A seminar report from Streaming Media Europe 2000.

Streaming video on the Net may not be making many people money, but some companies have found a way of making it work. Silicon.com, for example, is not only the largest e-business newswire in the UK, but it is now launching in Germany and France, building IPTV studios in Munich and Paris. It transmits five or six news shows a day and while only about 4 to 5% of its traffic is video, the rest is text, some 25 to 30% of the time spent at the site is viewing programmes. As a site which would traditionally be text-based, its CEO, Rob Lewis, believes video helps differentiate them from their rivals.

He sees streaming as ideal for business-to-business services as people at work rarely have a TV on their desk, but they do have a PC. "To deliver profits, you have to go back to basics. On the Web, personalisation is the key selling point. It has to be on-demand and deliver to the individual user," Lewis told a seminar at Streaming Media Europe 2000.

"The whole basis of the Web is that it is a one-to-one experience and if we can deliver an individual to the advertiser we are going to make a lot of money," he said.

Silicon.com started streaming two years ago, despite the fact that no one had high speed Internet access, but as that emerges in Italy, France, Germany and the UK, he believes streaming is becoming essential. He maintains that Websites must at least experiment with streaming, because their competitors will be.

However, "there is no point having a Website dedicated just to streaming media. We need to have Websites dedicated to individual areas and have streaming media a part of their content," he added.

Michael Meister, CEO, Scoopstation, agrees that Webcasters need to pitch to a very specific group. For example, in Denmark, it does a fly fishing programme that would normally only get a very late night half-hour slot on broadcast TV. In the same way special interests support a huge number of highly focused magazines, but only a few general interest newspapers, Websites have to go for niche markets. "This is not the time to be too ambitious," he warned.

"You have to figure out how to produce for this medium. When TV first came out, radio producers tried to put their shows on TV, but realised TV had a lot more to offer. The Internet is at the same stage now," Bill Moses, president of the content delivery network, Net36, told delegates at Streaming Media Europe.

"Compelling content will draw consumers," he said, in the same way that exclusive sports rights sold satellite dishes for BSkyB. Once the content is there, he believes consumers will move to broadband, which will in turn drive more content. However, "you can't forget what people will be watching the Webcast on," said Moses, so you can't just show them TV programmes - unless it is something they couldn't watch otherwise. One of Net36's applications is transmitting German news to the large German community in South America, using the global PanAmSat network.

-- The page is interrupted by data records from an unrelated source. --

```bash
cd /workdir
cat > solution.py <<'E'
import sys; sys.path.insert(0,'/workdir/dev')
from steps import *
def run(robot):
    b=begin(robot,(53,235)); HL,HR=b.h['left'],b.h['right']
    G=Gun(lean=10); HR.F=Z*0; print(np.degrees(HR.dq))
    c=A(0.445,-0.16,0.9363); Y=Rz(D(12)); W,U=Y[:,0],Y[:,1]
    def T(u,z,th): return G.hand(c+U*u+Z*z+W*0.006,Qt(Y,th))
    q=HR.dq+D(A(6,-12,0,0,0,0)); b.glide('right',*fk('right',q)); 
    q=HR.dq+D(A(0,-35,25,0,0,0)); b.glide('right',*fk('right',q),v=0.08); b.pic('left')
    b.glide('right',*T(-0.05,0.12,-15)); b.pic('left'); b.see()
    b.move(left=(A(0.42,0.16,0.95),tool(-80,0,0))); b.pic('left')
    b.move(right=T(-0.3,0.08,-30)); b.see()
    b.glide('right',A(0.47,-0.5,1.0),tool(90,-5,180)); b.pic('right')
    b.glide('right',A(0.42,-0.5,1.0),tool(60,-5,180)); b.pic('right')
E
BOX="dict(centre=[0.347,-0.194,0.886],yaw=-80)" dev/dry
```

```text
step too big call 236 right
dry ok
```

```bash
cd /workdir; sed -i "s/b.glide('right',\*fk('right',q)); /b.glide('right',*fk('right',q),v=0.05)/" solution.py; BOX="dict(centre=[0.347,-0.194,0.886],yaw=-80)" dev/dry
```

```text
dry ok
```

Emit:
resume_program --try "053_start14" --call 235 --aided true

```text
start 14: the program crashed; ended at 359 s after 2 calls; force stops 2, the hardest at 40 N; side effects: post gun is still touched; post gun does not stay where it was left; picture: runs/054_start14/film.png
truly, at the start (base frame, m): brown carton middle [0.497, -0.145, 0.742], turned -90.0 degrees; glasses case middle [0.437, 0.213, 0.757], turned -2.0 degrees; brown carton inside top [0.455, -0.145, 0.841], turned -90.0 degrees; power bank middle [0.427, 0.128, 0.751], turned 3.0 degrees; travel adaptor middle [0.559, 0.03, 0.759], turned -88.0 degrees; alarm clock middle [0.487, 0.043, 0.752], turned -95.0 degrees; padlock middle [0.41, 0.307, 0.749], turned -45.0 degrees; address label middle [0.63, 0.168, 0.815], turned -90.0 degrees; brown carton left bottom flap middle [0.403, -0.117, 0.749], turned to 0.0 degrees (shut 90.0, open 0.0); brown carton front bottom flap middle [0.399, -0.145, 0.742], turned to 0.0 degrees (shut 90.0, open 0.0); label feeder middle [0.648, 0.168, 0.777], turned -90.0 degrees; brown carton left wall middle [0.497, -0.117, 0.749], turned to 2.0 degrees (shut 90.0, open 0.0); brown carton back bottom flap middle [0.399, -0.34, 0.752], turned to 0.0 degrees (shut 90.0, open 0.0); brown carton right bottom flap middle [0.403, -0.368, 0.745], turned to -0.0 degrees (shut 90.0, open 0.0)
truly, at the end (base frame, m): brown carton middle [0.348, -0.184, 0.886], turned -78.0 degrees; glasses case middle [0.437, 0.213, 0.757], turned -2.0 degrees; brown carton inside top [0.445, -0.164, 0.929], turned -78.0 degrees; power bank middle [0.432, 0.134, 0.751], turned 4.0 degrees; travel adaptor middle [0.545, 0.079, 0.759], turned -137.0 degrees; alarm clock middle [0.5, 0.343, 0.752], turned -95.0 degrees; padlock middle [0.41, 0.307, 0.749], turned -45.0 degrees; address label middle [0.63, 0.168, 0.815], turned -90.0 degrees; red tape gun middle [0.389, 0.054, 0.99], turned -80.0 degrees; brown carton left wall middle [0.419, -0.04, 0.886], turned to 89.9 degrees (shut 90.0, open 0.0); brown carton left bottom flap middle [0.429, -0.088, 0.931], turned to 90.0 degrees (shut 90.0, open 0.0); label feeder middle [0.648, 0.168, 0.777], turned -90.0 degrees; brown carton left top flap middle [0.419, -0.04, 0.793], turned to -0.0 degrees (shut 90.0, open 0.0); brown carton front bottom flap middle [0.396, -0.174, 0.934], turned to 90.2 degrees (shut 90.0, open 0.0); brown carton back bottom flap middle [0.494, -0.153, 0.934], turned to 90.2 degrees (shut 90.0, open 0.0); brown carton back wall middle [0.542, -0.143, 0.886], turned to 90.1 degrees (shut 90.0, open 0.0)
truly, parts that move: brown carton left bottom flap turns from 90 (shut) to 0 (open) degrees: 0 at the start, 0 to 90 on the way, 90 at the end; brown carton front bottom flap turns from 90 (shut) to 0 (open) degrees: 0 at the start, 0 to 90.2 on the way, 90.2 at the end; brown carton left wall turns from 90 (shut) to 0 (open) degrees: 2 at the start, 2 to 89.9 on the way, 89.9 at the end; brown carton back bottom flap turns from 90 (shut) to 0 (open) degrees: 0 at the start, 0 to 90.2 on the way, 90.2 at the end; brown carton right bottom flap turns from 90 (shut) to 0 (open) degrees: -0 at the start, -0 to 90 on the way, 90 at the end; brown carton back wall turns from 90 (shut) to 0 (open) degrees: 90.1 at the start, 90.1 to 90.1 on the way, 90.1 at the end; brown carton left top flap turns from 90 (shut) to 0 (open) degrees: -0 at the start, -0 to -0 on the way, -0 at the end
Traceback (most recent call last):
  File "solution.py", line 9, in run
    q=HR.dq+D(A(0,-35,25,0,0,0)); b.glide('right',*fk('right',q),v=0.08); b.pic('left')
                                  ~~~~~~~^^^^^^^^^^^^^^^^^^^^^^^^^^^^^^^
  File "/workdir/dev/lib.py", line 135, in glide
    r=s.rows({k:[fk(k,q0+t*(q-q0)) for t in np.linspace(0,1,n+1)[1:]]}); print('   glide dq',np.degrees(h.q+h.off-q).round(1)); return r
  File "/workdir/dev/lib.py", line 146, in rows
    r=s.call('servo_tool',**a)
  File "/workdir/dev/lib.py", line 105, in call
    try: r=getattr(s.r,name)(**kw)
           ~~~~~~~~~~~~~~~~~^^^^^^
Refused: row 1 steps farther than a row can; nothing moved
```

In the music market, the pressure for streaming is coming from the consumers, said Paul Sanders, director, State 51 (which is building an interactive production facility in London), and music companies are having to deliver a seamless experience and overcome the "mayhem of the illegal music market," he said. "If you run a music site and you don't have streaming, you are out of the game already." According to research, "consumers are willing to pay a small price to watch a music video," but it must be a simple transaction.

Moses sees distance learning, corporate training and product support as becoming big markets for streaming. Sanders believes consumer-to-consumer streaming will take off. "At the moment, consumers can't afford it, but we're beginning to see aggregated c-to-c sites for films," and he expects that to grow rapidly.

One problem with streaming, at present, is that companies have to get broadcast professionals excited about making programmes for very little money, although Lewis believes that it is worth investing in high-end studio technology. Silicon.com puts out its programmes with just one person in the studio gallery.

Sanders finds that although streaming rate card prices are incredibly high, there are always deals to be done and others who will share costs. For its coverage of the Glastonbury music festival, it did a deal with the QuickTime TV Network so it didn't have to pay for bandwidth. Similarly, Scoopstation shares costs with its 75 or so content partners. While there is little profit in the business today, Sanders maintains "it is far more important at the moment to create the experiences to gauge user requirements."

Over the last few years, Lewis has seen "bandwidth costs go through the floor. People like Level 3 are laying huge amounts of fibre. There is intense competition and I expect costs to plummet tenfold over the next year," he said. Although there are few broadband connections now (about three million in the US - divided 2:1 cable to DSL), Moses believes we are now entering a very steep growth curve.

Back to the top.

Successful Streaming - how to get it right.
Streaming Gets Reality Check - keynote speech by Martin Tobias of Loudeye at Streaming Media Europe 2000
Making money from your streaming media websites - you want business models? we got business models.
Webstation: Gritted.com - how one post house launched its own Web channel.
Akamai - leading edge streamers!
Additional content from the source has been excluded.